17. There has been some discussion before us as to the ability of the defendant No. 2 to raise the amount of money which was necessary for being deposited, and the Court below has found that the story of defendant No. 2 as to the raising of the money was false. But it does not follow that it was false. He might have raised money in case the defendant No. 2 was unable to pay his share of the purchase money.
18. The question we have to consider is whether there was an agreement between the plaintiff and defendant No. 2 for the purchase of the taluk and whether the plaintiff paid one half of the purchase money. The plaintiff has produced two letters purporting to have been written by the Defendant No. 2 from Purulia. One is Exhibit 8, dated the 23rd May, 1916, which, if genuine, proves the case of the plaintiff entirely, because, it contains a clear admission of Rs. 2,000 having been paid by the plaintiff to Ram Chandra, the brother of defendant No. 2 for the purpose of purchasing Debibarpur at the auction sale, The defendant No. 2 denied that the letter was written by him.
19. The Subordinate Judge has come to the finding that the letter was in the handwriting of defendant No. 2. There is some similarity between his hand-writing and the writing of the letter: but in the absence of any expert evidence on the point we do not think it safe to rest our decision on this letter.
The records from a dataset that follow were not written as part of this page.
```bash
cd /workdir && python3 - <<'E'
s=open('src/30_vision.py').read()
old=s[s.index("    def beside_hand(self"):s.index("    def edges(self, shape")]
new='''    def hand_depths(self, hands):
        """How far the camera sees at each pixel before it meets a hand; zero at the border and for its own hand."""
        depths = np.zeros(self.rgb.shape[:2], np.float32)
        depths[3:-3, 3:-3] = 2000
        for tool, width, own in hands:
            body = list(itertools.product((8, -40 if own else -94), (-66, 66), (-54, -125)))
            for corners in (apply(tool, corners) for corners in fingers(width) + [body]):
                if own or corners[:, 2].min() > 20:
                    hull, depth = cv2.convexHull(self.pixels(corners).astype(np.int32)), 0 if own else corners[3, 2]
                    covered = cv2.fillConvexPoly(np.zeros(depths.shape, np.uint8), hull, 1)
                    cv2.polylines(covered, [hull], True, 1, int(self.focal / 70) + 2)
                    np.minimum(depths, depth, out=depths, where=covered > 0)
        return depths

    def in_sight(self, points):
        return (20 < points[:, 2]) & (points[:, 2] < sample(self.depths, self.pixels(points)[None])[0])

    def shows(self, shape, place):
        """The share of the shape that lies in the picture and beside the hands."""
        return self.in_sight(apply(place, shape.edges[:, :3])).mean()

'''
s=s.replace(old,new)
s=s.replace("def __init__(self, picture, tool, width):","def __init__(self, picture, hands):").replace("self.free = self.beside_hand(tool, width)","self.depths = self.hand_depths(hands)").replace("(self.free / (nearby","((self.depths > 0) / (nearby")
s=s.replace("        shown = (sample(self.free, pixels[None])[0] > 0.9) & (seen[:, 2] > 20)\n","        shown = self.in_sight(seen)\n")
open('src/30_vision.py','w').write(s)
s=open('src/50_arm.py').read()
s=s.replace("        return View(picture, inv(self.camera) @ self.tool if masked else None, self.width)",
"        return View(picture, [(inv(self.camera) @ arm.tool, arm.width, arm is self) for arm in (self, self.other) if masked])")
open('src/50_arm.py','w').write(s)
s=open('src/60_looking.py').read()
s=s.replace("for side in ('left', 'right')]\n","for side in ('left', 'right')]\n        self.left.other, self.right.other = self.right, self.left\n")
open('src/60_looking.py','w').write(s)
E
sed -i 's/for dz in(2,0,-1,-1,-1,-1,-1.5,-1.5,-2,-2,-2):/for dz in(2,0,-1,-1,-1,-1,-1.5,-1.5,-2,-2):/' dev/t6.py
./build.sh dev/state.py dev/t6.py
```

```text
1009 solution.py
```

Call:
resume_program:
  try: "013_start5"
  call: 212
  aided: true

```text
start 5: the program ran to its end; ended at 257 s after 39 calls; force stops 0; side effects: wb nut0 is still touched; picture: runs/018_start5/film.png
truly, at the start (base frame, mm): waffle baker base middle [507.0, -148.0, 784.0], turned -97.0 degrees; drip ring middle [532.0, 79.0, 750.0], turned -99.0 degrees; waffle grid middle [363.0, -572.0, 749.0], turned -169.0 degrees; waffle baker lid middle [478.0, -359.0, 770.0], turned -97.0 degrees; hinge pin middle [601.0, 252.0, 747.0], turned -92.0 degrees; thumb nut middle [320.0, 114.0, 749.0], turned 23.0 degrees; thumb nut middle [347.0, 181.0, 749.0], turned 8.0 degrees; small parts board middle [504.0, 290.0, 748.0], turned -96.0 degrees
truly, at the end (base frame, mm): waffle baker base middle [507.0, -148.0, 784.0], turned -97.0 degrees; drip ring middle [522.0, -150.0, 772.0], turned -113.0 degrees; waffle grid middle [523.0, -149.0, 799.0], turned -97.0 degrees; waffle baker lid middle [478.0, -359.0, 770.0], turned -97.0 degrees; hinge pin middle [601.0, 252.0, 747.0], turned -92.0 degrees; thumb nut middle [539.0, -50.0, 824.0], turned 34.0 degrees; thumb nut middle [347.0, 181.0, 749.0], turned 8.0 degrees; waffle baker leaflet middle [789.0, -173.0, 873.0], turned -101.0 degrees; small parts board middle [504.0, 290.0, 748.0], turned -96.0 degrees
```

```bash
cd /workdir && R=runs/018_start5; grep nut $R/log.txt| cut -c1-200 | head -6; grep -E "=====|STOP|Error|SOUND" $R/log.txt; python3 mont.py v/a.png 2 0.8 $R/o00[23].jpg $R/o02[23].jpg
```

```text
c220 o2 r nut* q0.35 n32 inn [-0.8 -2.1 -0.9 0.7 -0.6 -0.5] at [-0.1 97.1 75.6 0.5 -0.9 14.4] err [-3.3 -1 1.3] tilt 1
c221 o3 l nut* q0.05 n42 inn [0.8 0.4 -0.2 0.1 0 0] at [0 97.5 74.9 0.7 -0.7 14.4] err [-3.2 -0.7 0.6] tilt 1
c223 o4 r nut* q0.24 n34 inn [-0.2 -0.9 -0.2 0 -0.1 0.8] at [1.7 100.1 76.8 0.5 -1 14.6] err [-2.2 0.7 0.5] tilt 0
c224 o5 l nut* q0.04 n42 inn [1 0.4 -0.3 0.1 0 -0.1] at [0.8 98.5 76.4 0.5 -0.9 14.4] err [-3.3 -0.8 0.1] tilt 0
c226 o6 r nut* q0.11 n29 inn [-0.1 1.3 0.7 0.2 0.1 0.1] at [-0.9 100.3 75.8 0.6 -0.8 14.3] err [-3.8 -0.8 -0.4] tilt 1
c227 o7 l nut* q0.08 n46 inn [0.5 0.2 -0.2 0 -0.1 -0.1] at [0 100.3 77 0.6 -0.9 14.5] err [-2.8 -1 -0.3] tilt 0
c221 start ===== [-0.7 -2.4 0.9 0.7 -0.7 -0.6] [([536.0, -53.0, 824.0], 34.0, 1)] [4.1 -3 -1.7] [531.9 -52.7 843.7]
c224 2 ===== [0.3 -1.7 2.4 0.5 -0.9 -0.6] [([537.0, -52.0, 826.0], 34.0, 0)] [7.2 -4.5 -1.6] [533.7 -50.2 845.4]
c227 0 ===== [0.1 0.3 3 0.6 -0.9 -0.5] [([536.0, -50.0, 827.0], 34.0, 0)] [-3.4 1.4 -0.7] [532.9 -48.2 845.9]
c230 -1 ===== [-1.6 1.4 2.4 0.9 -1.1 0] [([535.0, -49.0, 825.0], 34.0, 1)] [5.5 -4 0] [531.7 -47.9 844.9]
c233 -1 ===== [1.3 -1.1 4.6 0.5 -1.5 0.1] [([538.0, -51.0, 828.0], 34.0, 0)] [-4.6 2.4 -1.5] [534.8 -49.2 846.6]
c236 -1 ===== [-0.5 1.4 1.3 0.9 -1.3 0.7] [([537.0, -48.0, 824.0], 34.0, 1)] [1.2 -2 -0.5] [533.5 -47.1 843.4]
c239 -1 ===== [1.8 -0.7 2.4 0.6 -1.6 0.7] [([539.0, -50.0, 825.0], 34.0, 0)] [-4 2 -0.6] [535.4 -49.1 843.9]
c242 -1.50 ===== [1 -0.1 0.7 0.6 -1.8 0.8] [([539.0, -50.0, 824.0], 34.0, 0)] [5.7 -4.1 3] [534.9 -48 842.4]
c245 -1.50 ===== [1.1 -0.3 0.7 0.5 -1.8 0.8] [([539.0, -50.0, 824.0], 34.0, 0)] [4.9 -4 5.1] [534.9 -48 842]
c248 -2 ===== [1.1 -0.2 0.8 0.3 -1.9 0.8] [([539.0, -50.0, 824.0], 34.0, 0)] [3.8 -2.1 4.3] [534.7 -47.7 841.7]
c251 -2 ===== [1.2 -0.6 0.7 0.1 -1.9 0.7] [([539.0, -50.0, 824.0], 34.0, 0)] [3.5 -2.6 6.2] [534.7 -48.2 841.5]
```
20. There are other circumstances, however, upon which the Court below has relied, and which we think have an important bearing on the case.
21. The first is that joint bids were offered in the names of Tarak and defendant No. 2. The plaintiff's son Tarak was present in Court at the time of the auction sale and if joint bids were offered in the name of the said Tarak, it is difficult to see why his name was joined unless it was agreed that the defendant No. 2 and the plaintiff should jointly purchase the property. The defendant's case was that Tarak, in whose name the bids were offered jointly with defendant No. 2, was the son of Ram Chandra, the brother of defendant No. 2.
22. It appears, however, that Tarak, the son of Ram Chandra, was a child one month old at that time according to the plaintiff's evidence, and a year old according to the defendant's evidence Ram Chandra had other grown-up sons and its is extremely unlikely that bids should be offered in the name of a child of so tender an age.
23. The defendant's story is that when bids were going on in the joint names of the defendant No. 2 and Tarak, Ram Chandra came and objected to his being mixed up in the matter of the purchase and thereupon the name of his son Tarak was struck out from the bid-sheet. But Ram Chandra admittedly executed a security bond on behalf of his brother, the defendant No. 2, in favour of the zamindar (the Burdwan Raj) as security for the rent of the putni mahal purchased by the defendant No. 2. The evidence as to when the name of Tarak was struck out from the bid-sheet is conflicting, but we think having regard to the evidence of the Nazir, that it was struck out by Mr. Waddell, the Collector, and initialled by him, when the bids were closed and the bid-sheet was placed before him. The name of Tarak appears jointly with that of the defendant No. 2 in the challan by which the earnest money was deposited on the date of the sale. It is said by way of explanation that Bhuban Banerjee who wrote out the challan was not aware of the fact that the name of Tarak had been struck out and in ignorance of that fact the challan was written out in the joint names after the sale. But, as stated above, the name of Tarak was struck out after the bids had been closed and the challan was corrected, as it appears, by the Nabi Nazir.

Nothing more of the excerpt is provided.